Dean: Yes. It can say that with certainty, with very little, because it commoditizes it in a way that you can say this is the thing there. Now, where it ends up becoming really interesting is then when they're the seller, they basically put in ... They're not over-improving the property. They're bringing it up to the optimal state of repair, not making it perfect, not making it where there's still work to be done.
They're doing the things that have the most weight, the things that make the biggest difference, and they're selling at the optimal price, but now the properties are open from 6 a.m. until 9 p.m. A buyer can go and look at the property whenever they want with a code that they'll send them while they're at the door, that you can use this code to open the door and go in.
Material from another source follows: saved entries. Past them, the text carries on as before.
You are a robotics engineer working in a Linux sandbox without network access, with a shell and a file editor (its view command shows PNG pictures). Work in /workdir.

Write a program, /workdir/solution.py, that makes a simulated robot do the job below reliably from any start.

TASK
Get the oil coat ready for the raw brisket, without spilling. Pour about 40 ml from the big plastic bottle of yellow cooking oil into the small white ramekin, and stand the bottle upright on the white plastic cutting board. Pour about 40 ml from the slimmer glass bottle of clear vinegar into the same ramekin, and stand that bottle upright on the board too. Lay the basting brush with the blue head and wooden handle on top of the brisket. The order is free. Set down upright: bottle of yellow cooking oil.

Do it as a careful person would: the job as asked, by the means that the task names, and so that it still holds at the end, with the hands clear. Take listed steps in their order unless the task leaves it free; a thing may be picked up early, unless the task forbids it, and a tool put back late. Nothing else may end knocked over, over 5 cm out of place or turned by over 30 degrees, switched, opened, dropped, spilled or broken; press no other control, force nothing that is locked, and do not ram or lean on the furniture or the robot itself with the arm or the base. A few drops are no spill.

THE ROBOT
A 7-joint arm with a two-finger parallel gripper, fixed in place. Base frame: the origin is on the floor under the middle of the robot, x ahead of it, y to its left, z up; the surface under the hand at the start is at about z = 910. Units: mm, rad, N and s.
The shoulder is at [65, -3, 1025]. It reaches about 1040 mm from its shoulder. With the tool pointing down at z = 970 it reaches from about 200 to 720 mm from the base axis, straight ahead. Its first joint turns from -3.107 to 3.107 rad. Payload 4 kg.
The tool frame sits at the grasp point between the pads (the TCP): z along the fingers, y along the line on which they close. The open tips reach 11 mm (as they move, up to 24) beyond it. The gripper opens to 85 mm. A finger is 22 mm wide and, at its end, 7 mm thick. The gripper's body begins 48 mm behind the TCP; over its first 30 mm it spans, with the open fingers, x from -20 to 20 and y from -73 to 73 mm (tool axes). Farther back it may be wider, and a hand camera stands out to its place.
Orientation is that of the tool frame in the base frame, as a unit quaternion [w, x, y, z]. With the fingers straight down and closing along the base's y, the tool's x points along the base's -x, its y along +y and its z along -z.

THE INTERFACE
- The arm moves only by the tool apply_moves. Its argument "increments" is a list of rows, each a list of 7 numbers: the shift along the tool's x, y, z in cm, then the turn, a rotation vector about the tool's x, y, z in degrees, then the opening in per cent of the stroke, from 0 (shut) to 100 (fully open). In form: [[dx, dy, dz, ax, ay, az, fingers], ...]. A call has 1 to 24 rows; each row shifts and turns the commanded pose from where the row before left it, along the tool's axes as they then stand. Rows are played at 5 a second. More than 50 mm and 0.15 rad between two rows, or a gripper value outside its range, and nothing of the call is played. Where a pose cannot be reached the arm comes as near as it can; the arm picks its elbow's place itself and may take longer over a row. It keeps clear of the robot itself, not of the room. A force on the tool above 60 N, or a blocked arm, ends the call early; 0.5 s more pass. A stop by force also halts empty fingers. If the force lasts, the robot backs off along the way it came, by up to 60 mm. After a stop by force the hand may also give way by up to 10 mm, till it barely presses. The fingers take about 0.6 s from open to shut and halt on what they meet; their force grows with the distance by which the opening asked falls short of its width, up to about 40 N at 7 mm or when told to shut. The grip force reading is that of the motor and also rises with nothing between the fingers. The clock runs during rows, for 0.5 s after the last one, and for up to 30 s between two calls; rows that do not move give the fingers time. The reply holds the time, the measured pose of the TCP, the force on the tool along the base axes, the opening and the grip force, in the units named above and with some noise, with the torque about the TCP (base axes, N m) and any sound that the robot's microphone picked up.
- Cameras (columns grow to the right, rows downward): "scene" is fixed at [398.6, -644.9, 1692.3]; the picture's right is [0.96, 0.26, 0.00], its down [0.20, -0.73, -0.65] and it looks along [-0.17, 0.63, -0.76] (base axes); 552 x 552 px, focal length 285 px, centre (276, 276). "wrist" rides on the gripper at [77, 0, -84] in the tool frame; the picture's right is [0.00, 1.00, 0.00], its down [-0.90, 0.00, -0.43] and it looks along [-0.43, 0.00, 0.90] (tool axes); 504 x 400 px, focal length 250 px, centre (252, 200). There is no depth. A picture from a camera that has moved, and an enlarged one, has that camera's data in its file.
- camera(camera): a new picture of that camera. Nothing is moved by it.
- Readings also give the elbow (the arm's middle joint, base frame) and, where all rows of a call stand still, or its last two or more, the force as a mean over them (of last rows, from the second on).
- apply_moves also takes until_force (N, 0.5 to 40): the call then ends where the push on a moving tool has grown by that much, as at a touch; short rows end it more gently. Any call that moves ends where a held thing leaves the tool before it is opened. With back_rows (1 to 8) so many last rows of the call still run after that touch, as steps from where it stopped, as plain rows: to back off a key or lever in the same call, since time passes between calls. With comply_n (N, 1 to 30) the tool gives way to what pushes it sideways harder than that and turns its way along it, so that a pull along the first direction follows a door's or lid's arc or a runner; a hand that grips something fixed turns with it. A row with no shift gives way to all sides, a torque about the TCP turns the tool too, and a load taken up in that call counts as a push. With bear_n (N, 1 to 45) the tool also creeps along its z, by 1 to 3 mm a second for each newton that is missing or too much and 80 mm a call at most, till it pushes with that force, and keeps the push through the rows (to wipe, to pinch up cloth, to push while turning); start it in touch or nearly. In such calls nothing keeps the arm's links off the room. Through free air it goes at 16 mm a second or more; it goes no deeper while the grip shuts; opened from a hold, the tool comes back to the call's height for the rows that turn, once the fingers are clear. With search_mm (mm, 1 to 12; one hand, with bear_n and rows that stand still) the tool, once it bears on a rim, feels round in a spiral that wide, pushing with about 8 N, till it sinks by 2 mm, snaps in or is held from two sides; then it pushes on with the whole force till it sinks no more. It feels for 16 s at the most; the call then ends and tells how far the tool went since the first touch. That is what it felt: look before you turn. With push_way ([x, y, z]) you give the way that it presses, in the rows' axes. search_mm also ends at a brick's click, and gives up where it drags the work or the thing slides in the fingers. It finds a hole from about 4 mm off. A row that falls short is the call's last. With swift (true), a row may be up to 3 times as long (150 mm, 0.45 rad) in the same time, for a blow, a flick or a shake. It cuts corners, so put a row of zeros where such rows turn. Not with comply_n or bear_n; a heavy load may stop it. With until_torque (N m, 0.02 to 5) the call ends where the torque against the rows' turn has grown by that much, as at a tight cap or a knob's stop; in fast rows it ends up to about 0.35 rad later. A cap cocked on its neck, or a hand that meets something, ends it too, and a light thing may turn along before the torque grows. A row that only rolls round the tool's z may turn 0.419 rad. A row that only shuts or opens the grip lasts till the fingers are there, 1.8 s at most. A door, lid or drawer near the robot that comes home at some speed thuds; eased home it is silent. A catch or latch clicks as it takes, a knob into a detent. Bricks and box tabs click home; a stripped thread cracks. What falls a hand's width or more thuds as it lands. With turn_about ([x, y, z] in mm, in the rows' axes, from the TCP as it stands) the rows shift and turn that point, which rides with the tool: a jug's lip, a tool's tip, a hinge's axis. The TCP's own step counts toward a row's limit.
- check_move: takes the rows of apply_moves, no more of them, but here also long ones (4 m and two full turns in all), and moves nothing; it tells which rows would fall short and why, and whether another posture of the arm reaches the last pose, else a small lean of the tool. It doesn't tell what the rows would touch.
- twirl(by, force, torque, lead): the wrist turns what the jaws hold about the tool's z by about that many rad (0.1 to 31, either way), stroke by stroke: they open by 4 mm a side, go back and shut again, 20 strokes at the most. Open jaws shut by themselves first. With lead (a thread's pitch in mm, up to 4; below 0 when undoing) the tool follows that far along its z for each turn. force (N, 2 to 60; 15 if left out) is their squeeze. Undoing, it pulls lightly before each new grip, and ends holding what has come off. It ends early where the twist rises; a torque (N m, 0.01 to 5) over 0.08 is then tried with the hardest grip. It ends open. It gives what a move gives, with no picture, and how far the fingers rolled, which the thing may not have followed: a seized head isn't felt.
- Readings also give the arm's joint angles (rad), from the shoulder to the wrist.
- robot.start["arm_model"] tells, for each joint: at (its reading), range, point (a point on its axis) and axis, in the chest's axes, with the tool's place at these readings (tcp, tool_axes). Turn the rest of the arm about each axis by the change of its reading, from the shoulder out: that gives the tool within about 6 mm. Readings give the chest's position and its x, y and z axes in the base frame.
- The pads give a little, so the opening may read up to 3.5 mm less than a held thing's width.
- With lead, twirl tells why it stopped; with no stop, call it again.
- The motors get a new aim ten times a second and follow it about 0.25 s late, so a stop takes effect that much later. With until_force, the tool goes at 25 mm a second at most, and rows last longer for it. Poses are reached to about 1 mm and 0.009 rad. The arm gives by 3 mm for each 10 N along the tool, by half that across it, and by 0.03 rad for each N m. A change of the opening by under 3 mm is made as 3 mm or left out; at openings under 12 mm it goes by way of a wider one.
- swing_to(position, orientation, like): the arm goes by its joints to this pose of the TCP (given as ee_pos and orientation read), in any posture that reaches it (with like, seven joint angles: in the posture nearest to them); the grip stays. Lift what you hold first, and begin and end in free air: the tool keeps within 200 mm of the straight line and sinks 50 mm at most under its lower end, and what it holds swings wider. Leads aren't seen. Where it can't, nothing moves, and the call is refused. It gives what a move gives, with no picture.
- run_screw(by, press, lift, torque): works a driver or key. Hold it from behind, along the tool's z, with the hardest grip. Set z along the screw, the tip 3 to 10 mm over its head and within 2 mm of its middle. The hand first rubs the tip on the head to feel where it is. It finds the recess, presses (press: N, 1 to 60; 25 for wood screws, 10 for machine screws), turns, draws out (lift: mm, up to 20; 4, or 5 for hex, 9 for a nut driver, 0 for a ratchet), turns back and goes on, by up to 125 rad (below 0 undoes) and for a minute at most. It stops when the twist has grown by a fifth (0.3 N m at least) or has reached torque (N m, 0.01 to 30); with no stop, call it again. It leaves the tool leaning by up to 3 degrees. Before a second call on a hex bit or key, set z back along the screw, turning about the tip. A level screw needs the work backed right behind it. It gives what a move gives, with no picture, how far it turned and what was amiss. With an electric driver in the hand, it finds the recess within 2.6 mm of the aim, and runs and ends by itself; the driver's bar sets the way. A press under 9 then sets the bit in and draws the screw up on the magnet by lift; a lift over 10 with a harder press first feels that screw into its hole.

They can look around the property, do whatever they want to do, and then if they want to buy it, they can make an offer.
They're removing the Realtor and all of the pomp and circumstance from it in a way, the journey of it. They're not going to come to your house and do the whole listing presentation to compliment you on your house and walk through and have tea with you and get to know your emotional needs for the move and all that kind of thing. It's like, "This is what your house is worth, and this is what we'll pay. If you want that, we're happy to do it in three days or whenever, and if you're not, then that's okay, too. Good luck."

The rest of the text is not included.